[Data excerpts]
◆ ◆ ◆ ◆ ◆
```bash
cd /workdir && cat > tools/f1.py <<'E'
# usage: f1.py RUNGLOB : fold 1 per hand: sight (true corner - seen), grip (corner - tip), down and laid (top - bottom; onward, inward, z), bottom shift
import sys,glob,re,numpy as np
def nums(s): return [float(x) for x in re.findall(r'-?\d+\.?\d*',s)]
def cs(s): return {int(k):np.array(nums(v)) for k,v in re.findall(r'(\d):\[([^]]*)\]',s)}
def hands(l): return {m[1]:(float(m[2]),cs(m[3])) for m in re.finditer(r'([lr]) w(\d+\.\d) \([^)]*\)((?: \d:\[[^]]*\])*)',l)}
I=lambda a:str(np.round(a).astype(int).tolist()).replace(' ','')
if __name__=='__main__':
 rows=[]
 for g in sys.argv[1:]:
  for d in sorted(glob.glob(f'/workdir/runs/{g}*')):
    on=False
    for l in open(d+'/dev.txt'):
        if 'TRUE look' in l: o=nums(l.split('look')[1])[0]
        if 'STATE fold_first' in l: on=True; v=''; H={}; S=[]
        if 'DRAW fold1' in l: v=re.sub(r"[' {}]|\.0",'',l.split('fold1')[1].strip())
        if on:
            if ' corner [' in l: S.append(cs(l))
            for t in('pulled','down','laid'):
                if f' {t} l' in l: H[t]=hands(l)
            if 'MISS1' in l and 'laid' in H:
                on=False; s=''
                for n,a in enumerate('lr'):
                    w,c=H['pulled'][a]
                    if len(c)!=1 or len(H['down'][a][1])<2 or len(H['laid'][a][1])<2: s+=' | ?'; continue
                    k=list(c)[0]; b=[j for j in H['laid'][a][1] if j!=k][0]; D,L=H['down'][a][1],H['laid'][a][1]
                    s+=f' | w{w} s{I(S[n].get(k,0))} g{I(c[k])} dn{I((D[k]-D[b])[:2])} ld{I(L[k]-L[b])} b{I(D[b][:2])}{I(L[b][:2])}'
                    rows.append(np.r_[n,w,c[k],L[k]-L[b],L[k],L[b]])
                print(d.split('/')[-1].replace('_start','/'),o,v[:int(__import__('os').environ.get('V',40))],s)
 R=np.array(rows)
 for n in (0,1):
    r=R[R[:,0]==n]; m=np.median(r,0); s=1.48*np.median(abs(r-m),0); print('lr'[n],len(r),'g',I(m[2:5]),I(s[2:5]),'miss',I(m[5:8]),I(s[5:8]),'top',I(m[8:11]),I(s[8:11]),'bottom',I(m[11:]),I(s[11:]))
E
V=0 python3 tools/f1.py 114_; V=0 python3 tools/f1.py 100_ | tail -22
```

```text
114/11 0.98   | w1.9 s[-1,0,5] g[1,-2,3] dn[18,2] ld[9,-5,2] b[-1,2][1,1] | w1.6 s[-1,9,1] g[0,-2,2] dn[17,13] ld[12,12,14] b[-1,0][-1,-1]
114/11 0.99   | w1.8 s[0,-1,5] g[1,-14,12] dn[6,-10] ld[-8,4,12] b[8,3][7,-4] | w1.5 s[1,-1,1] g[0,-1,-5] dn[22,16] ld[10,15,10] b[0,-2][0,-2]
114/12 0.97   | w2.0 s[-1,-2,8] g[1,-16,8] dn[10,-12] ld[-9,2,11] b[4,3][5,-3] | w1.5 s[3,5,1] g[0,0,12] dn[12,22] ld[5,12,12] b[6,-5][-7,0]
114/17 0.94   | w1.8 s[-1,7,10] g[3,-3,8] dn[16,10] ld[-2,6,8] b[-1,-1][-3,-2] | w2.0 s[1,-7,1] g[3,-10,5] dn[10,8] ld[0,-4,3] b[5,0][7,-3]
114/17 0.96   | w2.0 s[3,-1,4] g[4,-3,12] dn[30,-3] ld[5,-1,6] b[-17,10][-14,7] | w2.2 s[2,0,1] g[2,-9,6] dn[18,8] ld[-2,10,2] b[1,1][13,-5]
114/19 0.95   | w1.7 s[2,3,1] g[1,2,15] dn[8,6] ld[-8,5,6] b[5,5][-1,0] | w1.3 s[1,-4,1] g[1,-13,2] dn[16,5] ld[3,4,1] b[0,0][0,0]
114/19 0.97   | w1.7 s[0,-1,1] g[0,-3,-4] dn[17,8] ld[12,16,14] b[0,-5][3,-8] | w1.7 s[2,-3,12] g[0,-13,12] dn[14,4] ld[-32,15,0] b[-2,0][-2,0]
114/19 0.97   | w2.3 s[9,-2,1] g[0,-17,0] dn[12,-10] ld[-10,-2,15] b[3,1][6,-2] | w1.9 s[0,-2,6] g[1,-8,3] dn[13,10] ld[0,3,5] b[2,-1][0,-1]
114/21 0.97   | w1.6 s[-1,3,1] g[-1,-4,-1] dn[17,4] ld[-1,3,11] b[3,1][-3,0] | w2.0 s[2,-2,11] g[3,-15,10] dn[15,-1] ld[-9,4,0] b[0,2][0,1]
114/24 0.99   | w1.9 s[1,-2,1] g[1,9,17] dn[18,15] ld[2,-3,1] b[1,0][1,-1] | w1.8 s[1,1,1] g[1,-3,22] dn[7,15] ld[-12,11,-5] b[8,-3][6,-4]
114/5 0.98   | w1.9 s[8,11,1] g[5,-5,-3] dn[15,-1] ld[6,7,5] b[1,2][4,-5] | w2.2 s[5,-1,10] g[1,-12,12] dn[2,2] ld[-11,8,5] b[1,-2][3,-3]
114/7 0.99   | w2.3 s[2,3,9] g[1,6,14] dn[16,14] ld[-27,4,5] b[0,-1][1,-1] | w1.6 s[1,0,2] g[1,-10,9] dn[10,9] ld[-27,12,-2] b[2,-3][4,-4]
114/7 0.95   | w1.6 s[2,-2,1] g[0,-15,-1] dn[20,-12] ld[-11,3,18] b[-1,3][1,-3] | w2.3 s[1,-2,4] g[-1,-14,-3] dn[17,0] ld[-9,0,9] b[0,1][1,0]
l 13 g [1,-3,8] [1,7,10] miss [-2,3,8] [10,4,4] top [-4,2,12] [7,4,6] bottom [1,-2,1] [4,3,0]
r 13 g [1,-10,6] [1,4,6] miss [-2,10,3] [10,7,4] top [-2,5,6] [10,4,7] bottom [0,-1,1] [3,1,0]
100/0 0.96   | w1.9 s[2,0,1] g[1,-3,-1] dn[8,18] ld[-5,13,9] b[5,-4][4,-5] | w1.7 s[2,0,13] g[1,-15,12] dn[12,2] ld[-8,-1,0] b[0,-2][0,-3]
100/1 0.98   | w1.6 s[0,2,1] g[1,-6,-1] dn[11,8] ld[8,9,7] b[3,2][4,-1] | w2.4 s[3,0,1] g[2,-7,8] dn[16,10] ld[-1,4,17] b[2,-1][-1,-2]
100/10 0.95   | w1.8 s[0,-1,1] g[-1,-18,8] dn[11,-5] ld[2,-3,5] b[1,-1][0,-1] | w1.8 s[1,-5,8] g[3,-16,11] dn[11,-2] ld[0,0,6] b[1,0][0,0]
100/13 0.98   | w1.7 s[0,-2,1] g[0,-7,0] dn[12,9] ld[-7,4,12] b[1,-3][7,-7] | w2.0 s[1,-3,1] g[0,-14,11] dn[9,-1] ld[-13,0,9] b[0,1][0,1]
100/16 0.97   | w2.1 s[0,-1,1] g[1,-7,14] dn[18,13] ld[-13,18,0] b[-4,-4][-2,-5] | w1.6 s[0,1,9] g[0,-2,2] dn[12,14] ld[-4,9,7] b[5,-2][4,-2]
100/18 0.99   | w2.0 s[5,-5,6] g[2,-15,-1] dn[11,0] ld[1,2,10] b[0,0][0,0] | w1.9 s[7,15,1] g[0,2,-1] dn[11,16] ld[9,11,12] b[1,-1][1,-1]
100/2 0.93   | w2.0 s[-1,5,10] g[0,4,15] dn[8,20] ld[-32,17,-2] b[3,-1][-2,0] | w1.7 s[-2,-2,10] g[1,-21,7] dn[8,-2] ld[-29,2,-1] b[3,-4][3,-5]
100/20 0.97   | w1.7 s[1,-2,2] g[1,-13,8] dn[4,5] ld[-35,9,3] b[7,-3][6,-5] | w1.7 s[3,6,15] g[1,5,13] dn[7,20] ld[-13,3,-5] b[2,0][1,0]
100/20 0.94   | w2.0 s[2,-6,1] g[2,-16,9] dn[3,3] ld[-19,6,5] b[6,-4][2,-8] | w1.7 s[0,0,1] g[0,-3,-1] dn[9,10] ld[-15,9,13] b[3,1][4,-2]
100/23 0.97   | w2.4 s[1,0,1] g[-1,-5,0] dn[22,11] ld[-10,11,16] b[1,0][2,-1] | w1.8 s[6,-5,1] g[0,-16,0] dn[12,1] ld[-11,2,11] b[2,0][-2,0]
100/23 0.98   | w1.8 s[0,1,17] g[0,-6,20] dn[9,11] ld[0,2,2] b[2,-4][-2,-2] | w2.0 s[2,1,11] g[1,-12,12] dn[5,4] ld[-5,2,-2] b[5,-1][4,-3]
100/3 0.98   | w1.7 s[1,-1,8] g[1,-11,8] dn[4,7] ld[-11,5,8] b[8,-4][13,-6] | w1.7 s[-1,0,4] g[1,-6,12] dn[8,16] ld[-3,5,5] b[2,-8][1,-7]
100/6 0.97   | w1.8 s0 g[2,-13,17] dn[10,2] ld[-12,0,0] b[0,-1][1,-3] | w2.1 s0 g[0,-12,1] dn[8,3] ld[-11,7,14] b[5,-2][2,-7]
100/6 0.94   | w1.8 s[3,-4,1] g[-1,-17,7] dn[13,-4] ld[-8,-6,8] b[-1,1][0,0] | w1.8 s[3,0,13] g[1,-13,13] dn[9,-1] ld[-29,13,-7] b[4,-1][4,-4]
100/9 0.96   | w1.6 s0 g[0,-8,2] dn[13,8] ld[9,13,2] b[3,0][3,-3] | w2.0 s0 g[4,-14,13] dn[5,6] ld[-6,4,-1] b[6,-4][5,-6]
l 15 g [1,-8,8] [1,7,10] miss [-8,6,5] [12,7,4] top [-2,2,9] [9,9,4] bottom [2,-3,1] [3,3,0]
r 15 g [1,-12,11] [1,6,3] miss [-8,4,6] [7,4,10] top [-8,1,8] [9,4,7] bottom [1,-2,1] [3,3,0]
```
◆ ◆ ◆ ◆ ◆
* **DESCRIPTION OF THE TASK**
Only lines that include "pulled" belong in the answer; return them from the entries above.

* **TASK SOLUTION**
            for t in('pulled','down','laid'):
                    w,c=H['pulled'][a]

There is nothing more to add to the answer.